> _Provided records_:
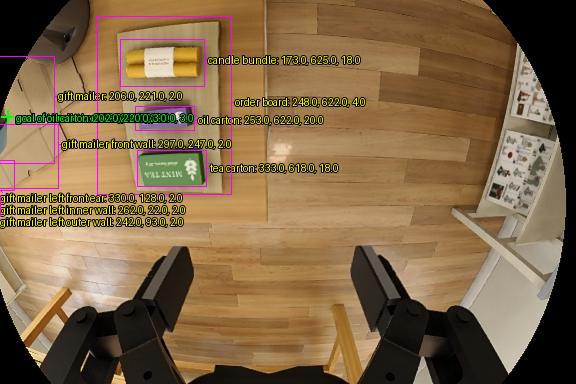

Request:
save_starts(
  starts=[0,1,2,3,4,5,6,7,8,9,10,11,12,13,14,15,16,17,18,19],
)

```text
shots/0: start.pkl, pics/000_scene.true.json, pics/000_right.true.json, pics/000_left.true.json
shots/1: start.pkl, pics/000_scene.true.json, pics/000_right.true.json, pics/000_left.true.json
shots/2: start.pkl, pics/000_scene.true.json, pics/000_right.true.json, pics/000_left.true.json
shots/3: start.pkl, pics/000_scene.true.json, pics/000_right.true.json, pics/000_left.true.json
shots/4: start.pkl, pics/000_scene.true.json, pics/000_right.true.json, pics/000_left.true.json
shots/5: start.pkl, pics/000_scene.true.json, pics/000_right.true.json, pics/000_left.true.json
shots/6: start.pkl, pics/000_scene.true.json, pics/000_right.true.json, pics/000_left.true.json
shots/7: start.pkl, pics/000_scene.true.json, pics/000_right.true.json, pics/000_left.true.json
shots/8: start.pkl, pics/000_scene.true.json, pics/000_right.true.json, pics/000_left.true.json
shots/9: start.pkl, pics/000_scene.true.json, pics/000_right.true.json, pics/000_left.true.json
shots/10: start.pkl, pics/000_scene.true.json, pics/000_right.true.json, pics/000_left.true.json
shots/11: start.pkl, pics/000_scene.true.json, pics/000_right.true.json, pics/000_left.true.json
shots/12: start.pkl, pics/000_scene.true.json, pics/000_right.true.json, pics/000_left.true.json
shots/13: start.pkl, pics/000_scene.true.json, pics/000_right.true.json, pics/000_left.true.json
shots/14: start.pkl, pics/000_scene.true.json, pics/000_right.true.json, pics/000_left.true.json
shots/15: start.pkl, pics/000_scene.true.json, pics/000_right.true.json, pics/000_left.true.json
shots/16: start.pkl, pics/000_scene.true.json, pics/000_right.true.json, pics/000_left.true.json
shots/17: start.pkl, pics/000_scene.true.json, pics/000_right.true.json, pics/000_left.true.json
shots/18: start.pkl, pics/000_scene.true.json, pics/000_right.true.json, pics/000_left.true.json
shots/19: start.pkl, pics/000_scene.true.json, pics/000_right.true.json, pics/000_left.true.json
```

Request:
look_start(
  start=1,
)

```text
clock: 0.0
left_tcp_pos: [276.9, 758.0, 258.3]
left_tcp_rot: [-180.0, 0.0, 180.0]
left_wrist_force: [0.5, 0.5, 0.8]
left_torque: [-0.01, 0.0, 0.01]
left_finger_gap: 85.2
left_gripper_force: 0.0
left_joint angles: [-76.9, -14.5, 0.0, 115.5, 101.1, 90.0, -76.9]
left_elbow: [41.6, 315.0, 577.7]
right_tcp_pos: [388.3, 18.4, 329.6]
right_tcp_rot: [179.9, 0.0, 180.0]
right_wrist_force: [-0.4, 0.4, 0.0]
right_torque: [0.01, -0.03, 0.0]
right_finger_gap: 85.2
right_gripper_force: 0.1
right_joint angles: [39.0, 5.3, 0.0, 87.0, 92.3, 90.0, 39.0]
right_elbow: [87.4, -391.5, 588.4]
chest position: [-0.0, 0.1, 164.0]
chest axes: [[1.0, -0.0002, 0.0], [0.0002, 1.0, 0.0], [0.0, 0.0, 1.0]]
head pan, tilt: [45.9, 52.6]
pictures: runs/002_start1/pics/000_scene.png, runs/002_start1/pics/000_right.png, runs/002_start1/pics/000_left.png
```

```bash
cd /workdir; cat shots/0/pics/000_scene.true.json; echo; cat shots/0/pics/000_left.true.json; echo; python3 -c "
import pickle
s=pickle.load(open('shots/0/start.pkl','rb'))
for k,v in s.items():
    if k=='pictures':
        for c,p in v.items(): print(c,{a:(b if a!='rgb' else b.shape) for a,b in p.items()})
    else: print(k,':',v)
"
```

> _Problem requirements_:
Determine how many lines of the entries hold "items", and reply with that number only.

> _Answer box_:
2